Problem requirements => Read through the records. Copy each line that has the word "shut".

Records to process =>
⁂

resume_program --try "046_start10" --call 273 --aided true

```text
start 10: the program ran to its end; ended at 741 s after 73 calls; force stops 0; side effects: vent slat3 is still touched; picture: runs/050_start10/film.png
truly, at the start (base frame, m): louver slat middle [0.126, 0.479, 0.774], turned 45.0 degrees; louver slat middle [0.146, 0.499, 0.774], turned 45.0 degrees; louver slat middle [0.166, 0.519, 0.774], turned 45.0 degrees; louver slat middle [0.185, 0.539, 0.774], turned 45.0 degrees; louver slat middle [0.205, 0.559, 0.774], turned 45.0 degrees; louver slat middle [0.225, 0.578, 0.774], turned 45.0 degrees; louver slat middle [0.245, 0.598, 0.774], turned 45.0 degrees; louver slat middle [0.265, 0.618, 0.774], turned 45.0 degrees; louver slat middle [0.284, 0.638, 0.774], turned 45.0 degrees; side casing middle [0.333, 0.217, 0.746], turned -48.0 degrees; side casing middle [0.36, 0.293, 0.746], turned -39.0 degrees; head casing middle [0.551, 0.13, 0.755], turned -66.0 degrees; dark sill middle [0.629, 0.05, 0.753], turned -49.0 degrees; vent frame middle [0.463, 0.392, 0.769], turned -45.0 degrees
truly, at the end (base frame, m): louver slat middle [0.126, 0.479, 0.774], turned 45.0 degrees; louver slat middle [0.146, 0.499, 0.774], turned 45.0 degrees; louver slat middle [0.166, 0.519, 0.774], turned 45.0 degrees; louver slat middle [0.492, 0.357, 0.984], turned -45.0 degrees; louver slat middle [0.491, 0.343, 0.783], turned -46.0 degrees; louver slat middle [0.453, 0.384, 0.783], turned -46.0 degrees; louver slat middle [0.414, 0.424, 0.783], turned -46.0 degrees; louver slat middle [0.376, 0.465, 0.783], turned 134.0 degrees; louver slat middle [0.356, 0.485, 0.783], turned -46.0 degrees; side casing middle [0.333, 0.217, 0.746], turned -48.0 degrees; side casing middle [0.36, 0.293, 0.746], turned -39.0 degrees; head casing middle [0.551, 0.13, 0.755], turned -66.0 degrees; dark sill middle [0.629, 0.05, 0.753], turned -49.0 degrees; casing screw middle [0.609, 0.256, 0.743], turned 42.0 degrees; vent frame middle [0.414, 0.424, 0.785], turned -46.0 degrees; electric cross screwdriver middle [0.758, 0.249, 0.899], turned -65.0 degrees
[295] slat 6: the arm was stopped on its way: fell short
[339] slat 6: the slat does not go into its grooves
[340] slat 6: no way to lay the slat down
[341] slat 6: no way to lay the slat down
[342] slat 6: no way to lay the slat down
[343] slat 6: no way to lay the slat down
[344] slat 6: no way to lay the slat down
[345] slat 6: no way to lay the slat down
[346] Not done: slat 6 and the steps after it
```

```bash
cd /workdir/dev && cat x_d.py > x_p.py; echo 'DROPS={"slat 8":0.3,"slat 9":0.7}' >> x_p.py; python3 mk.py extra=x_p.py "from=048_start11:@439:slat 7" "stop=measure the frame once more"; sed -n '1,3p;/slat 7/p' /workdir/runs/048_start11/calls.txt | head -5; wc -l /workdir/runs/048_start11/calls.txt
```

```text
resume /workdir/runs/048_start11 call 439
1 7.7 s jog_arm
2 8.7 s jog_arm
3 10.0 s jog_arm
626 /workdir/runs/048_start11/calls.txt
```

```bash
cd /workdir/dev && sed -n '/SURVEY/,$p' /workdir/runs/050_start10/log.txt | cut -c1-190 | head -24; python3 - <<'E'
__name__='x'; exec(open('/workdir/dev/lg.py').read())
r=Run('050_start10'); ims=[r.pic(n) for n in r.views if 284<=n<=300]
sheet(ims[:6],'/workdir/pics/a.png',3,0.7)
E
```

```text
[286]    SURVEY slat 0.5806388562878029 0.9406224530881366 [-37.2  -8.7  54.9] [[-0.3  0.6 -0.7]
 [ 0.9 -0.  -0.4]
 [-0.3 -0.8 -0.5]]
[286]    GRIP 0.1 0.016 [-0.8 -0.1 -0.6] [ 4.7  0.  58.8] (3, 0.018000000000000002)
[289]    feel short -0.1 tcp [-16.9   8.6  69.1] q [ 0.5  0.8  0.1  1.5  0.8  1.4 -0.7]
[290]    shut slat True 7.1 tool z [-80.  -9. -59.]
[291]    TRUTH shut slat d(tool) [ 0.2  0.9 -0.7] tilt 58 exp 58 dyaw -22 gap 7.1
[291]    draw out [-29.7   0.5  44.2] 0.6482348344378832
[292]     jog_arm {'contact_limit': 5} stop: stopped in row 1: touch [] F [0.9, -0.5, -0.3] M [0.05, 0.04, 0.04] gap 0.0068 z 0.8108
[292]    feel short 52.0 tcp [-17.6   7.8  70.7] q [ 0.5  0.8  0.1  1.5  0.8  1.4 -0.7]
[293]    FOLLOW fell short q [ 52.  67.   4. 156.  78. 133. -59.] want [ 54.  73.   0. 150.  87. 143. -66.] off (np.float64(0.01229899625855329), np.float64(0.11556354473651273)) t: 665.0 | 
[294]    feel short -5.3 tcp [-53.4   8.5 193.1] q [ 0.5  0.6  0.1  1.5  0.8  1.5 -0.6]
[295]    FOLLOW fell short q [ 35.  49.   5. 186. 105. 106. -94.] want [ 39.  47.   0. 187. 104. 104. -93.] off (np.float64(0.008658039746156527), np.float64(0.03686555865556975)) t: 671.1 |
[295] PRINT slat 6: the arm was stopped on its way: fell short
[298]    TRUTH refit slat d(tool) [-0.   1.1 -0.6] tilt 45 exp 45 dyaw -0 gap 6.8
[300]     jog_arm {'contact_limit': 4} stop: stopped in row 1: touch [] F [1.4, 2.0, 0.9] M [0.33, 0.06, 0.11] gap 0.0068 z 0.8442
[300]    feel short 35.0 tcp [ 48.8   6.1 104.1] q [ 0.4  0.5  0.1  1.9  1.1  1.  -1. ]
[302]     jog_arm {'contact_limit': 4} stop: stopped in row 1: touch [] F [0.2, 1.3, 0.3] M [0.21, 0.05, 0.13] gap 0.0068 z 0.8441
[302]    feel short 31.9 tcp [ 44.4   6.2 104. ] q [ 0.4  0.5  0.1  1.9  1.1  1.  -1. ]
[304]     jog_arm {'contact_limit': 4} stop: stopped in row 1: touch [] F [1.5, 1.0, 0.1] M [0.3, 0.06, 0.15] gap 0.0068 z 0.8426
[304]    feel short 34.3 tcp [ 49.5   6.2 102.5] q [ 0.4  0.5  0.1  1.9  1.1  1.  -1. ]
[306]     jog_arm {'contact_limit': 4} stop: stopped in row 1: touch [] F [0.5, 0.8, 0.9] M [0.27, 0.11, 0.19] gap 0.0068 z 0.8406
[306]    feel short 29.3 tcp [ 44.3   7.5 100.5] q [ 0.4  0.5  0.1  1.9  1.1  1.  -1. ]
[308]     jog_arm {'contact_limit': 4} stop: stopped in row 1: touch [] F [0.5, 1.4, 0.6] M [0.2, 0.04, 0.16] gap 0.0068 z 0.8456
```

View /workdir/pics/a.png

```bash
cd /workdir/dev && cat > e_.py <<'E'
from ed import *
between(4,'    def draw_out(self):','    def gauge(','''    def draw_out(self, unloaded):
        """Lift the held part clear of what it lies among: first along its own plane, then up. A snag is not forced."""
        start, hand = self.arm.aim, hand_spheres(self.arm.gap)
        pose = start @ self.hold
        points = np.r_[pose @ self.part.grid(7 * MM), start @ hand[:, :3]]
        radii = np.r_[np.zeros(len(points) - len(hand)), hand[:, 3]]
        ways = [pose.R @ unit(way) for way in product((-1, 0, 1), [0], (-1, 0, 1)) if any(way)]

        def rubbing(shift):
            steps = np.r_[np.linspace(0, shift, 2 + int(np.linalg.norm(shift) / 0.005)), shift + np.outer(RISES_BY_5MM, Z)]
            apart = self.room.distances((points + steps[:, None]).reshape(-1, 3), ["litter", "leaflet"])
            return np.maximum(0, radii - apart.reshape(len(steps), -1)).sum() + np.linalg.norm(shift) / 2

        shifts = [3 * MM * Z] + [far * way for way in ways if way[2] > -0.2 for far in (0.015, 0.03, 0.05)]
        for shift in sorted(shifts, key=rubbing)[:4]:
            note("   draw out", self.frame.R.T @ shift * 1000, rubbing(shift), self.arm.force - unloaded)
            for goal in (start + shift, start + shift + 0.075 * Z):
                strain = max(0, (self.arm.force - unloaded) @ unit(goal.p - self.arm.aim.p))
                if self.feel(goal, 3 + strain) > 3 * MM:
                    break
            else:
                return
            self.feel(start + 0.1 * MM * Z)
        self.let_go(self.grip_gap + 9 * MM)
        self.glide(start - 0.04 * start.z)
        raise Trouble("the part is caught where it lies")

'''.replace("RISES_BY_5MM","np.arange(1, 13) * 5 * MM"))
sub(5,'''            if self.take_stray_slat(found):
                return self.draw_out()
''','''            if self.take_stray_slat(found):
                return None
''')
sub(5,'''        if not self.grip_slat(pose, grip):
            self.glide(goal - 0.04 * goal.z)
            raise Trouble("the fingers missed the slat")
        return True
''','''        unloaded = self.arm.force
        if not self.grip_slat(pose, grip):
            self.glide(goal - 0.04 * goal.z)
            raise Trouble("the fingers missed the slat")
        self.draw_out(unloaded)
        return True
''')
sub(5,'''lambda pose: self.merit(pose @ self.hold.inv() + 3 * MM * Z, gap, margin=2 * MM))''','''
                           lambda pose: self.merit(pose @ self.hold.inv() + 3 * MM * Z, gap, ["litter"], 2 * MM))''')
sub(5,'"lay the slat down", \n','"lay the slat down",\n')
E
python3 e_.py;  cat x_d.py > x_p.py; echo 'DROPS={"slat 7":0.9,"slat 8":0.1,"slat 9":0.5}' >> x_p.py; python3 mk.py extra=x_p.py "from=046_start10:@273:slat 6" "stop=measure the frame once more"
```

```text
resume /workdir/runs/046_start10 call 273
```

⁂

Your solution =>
[290]    shut slat True 7.1 tool z [-80.  -9. -59.]
[291]    TRUTH shut slat d(tool) [ 0.2  0.9 -0.7] tilt 58 exp 58 dyaw -22 gap 7.1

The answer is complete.